The taxonomy editor automatically creates the table used for the table editor. So you can use the taxonomy editor to initially fill the table and then switch the similarity mode to table for manually edit the table. This is very useful in case you want to use the table editor but your project structure is very complex.

Our example uses taxonomy as similarity mode for the slot Model, too. Now we finished editing our local SMFs and can continue by editing the global SMF

5.2 Global Similarity Measure

Since our scenario does only have one class, we now want to edit its SMF. Switch to Car in the class browser in the upper left hand side corner. Then you will see the editor for the global SMF. At the beginning there is an initial SMF called "default". If you delete it you will get the info "no similarity measure defined" so that you can simply edit it. You see a table where each row specifies similarity measure options for a slot. For each attribute (slot) you can specify:

• whether it is discriminant or not, meaning whether it should be included in the global similarity measure or not (e.g. the slots ZIP and Car code are not used). For this weight you can use an arbitrary range which is unbounded.
• a weight, for specifying the importance of a single slot for the global SMF (e.g. the slot Price has a higher weight than Gas)
• a local SMF, which can be either the current slot's active SMF or another one of the slot's SMF (we use the active SMF for each slot, since we do not have other SMFs)
• comment (optional)

In case a slot has no SMF, it is marked with "no similarity measure available" (as comment) and you are not able to check descriminant.

You can specify several SMFs for one class, but only one can be used at a time. This one must be marked as active using the "active" button. In our example, this is the SMF CarFunc. If the current SMF is already marked as the active SMF, the "active" button will be disabled.

The global SMF for the current class could be calculated using one of the following approaches:

• weighted sum
• euclidean
• minimum
• maximum

We use weighted sum, however, there is no rule which of the four possibilities to use best. This highly depends on your scenario and on the constraints your similarity measure has to fulfill.
We now finished editing our SMF and can start our retrieval by using the myCBR's Retrieval Engine.

6. Retrieval Engine

After defining all necessary similarity measures we can start using the retrieval engine. The first column lists the slots in our class Car. The second column specifies the query values for each slot.

Query Generation
We can now either enter a query or perform a query based on a case. The first opportunity is to manually enter query values for each slot. Be sure to enter values that are consistent to the slots' constraints.

Query From Case
On the other hand, you can use Query From Case. There is a popup showing the available cases. If you choose one the query values will be filled with the values of the chosen case. You can edit these values or directly start the retrieval which will then give you the cases which are similar to the case you have chosen.

Start Retrieval
You can enter query values for each slot. Click Start Retrieval in the lower right hand side corner. The table then shows the cases which are most similar to your query values according to our above defined similarity measures.

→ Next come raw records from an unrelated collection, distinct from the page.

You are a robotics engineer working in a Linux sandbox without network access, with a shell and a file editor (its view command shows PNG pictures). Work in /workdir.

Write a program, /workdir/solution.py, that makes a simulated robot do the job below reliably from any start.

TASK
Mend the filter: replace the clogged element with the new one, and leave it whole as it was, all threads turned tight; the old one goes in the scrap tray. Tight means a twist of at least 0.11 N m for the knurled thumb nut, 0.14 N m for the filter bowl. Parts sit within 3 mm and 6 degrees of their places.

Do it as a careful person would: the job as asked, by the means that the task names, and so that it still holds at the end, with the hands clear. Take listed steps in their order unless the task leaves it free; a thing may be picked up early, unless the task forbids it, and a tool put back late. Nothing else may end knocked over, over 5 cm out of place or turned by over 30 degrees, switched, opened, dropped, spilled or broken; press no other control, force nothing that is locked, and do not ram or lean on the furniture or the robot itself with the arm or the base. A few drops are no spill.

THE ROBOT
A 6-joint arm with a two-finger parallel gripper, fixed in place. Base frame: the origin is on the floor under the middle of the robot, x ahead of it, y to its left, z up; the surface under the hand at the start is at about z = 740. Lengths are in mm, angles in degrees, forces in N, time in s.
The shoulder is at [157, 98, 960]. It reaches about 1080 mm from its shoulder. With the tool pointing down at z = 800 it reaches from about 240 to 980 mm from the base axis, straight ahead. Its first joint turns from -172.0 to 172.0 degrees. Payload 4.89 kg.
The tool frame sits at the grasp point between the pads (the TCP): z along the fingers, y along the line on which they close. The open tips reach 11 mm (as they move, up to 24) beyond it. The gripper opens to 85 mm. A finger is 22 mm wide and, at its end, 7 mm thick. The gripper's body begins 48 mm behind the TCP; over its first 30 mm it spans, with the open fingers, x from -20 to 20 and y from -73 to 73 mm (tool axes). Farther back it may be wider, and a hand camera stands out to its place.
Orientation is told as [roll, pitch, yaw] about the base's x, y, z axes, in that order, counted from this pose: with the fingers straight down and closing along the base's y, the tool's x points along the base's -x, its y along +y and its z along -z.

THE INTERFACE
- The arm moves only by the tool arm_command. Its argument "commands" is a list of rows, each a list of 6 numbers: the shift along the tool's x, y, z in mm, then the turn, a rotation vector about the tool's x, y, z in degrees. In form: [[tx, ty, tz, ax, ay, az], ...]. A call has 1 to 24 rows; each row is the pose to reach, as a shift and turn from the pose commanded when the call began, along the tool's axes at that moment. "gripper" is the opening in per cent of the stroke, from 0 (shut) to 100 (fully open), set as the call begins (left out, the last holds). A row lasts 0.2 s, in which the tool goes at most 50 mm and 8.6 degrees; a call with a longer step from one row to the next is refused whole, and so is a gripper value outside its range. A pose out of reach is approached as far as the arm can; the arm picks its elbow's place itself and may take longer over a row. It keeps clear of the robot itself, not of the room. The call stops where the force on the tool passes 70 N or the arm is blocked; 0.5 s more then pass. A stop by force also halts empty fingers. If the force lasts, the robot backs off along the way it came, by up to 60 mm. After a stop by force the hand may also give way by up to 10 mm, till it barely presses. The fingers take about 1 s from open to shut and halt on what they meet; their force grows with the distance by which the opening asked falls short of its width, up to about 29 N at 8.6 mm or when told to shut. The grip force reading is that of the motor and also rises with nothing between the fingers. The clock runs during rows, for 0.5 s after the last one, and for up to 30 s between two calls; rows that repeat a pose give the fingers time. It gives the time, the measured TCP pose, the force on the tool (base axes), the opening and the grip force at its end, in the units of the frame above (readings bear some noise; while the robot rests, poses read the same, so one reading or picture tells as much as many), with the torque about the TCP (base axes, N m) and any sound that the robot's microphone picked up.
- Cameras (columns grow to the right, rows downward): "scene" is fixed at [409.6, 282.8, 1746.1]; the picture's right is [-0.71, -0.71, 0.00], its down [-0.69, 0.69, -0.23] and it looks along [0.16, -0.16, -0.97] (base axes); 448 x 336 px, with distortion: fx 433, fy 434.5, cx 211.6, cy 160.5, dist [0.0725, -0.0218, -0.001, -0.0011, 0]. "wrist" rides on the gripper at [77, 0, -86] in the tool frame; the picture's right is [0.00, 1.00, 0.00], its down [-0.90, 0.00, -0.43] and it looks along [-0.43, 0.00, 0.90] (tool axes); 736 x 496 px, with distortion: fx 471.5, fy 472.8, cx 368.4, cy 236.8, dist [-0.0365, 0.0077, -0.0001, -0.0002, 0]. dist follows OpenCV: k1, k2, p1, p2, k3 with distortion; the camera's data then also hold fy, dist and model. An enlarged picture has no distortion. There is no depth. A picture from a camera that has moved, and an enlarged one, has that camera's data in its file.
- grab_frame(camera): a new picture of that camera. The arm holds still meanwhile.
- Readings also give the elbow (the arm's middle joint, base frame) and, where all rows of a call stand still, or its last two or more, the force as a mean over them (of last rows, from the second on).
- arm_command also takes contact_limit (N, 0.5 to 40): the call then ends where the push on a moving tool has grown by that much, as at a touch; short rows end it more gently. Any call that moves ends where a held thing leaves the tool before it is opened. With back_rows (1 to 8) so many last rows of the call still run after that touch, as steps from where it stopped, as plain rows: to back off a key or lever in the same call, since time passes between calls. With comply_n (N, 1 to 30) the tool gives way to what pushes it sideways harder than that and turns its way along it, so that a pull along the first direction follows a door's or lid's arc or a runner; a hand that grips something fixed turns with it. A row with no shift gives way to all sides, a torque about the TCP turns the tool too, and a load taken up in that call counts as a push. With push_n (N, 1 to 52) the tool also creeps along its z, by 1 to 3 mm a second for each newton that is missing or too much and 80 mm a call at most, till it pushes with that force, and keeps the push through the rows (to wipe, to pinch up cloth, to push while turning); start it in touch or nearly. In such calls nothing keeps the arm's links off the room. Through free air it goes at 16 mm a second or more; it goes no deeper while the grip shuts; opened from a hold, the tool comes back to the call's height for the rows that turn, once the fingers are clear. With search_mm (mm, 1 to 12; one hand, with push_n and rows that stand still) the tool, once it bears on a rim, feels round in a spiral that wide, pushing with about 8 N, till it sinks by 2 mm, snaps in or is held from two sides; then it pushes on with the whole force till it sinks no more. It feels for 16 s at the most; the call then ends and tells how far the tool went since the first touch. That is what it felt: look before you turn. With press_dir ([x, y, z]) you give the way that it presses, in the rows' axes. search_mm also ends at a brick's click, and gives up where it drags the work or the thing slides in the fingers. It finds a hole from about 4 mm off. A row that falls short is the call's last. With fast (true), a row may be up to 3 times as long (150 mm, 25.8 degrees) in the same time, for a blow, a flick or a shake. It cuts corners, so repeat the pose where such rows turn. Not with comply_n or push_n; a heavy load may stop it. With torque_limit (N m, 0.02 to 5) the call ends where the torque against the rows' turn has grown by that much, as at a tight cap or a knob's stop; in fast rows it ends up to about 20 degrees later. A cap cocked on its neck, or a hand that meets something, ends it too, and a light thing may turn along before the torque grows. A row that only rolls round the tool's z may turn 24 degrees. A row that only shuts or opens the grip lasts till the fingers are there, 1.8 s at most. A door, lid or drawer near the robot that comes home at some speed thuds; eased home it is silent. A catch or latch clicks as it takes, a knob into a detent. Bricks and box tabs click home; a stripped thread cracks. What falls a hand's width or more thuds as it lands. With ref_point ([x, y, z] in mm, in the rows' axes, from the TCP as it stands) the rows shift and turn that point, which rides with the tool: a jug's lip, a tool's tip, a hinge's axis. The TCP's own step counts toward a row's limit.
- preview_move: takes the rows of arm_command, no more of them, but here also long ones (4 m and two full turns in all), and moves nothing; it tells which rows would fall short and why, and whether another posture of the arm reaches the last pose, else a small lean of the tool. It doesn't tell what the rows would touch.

Now there is an additional list on the right hand side showing the cases which are ranked using the similarity they have to your query values. Furthermore, you get statistics for you retrieval.

The table on the left hand side now shows the first cases in the ranked list. Again there is a colored background. Darker color means higher similarity and white means similarity of 0.0. By clicking on the first cell in a column, the rows are sorted by this column. If you click on the first cell in a row, the columns will be sorted by this row. The sorting is reseted by clicking Reset in the upper left cell of the table.

Now you should be able to customize the example Used Cars (flat) or adapt it to your own projects. Moreover, the similarity measures introduced here can easily be extended to similarity measures for more complex structures (e.g. inheritance).